Jaime Guerra, 48, of Huntington Park was arrested last Friday and arraigned this week in federal district court for allegedly “forging information on real (government) documents,” said Richard K. Rogers, Immigration and Naturalization Service district director.
INS officials did not make Guerra’s arrest public until they received repeated requests for confirmation from The Times. Guerra is the second Los Angeles INS employee arrested in the past three months for alleged falsification of immigration documents.
Late last year, an INS employee was charged with entering false information into a government computer, which would have enabled illegal immigrants to receive authentic, but illicit, green cards. That case is making its way through the courts, Rogers said.
Rogers said Thursday that he believes such incidents are not pervasive in the understaffed and long-troubled agency.
“We try to put a sufficient amount of controls in,” Rogers said. “We also police ourselves. I hope this is not widespread and I don’t think this is.”
Guerra was arrested after an investigation that began when INS agents were running a standard audit of a Los Angeles employer who had hired immigrants bearing federal employment authorization documents.
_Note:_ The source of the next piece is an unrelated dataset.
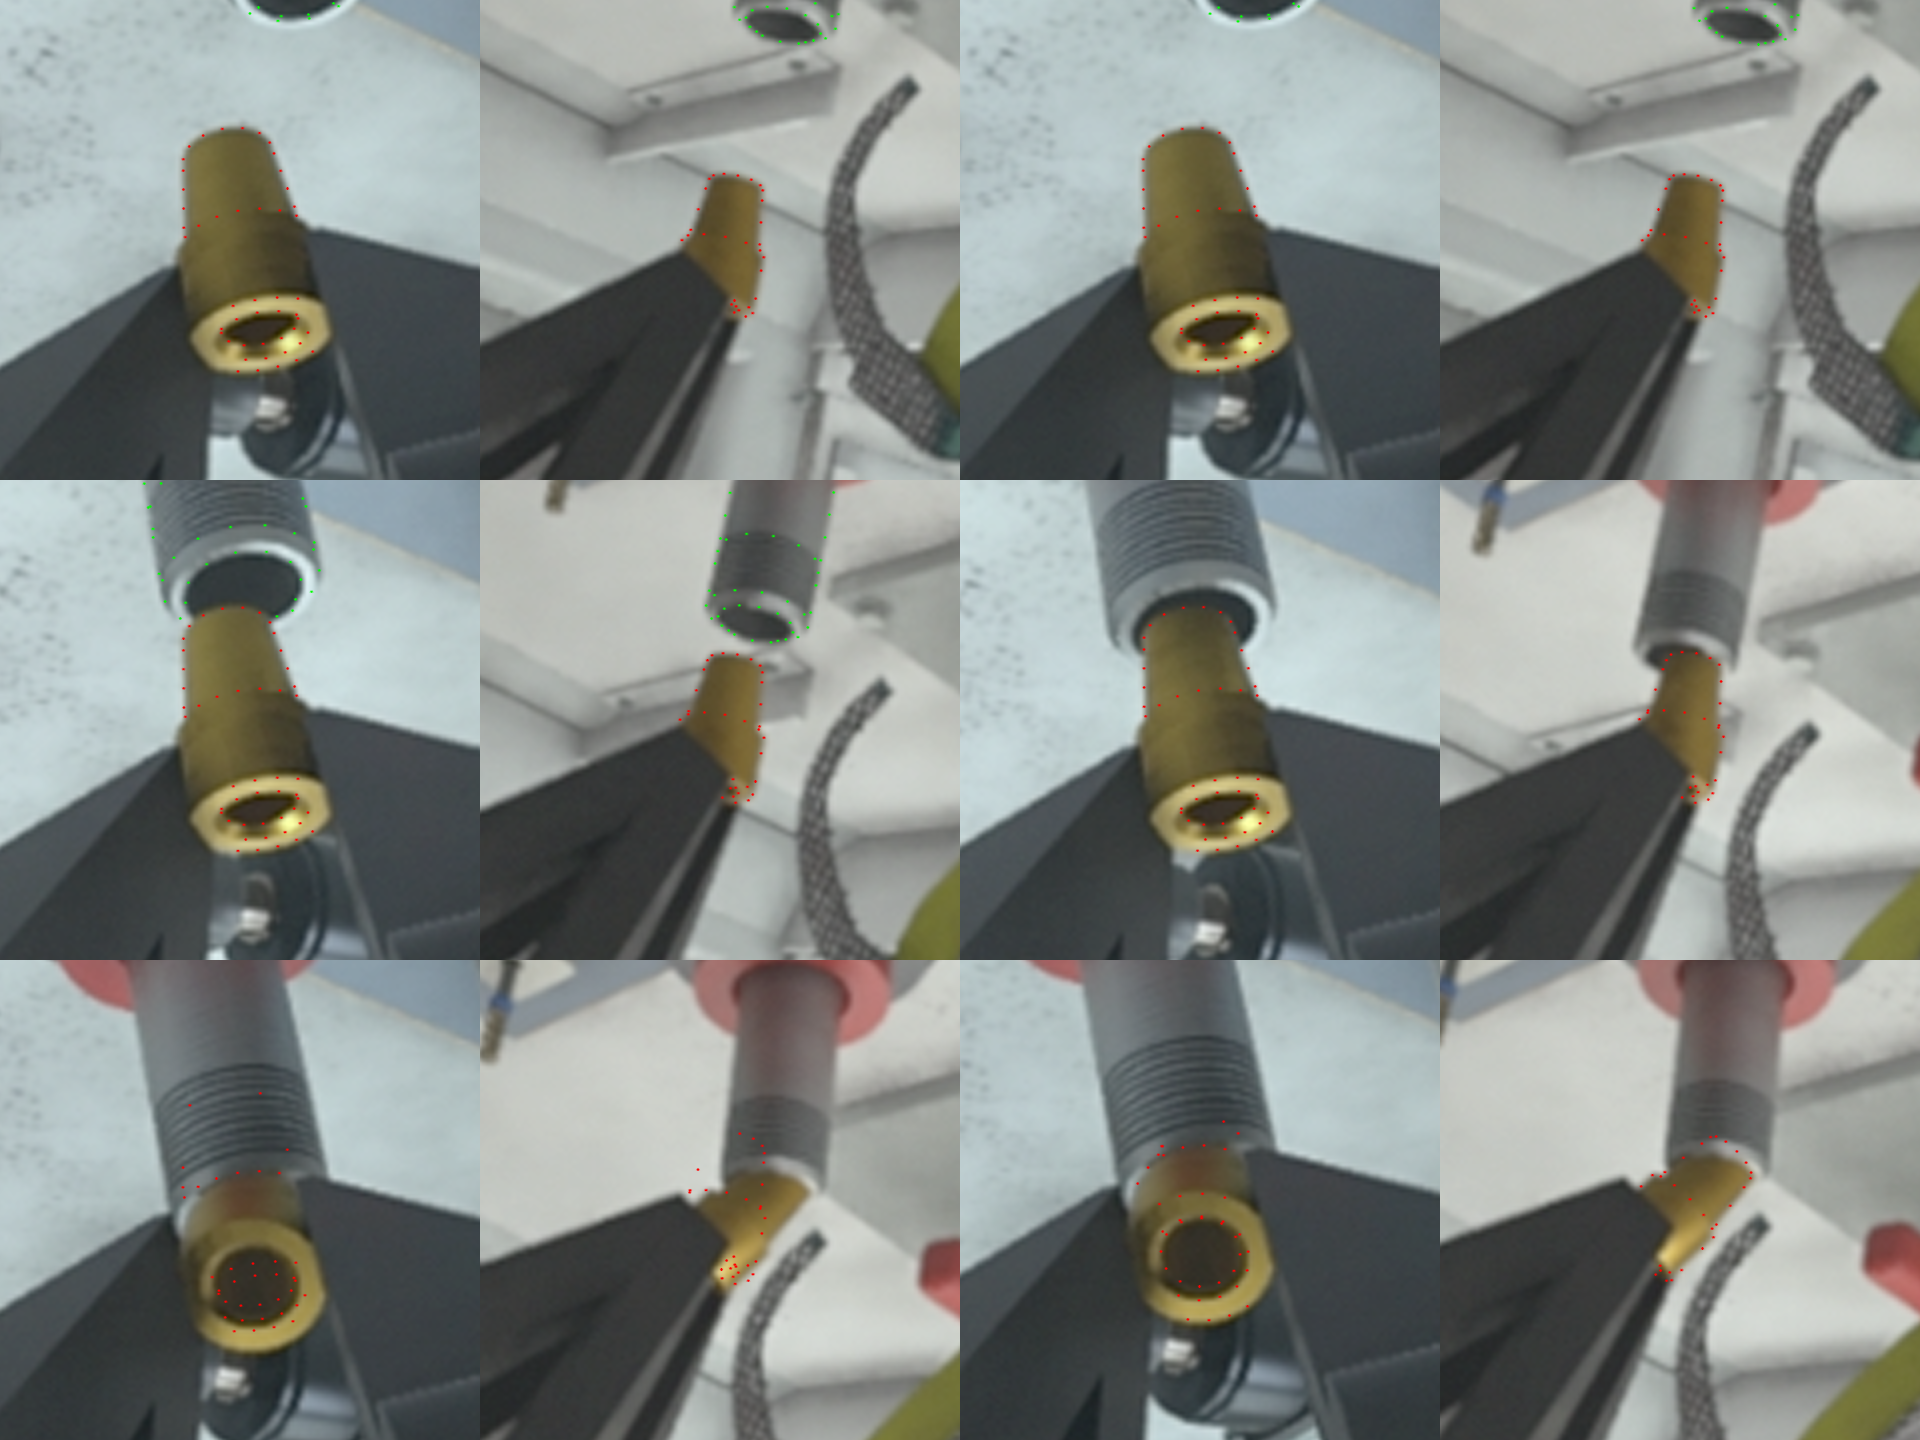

When the INS agents discovered an employee in possession of a seemingly valid document that had in fact been forged, their questioning led them to Guerra, INS officials said.
In the process, they discovered that Guerra, a three-year INS adjudications clerk, was also running an immigration consulting business, VI Services, in Rosemead.
“It was something he shouldn’t be doing,” said Rogers, who termed it a conflict of interest. “We would have never authorized it.”
Rogers said Guerra, whose job involved helping prepare and review immigration identification documents, has not been charged at this time with selling counterfeit documents. “But the investigation is continuing,” Rogers added.
Rogers said Guerra, charged with possessing unlawfully produced identification documents, is free on bail but has not shown up for work. If he does, Rogers said, “we will serve him with a notice . . . that he will be suspended.”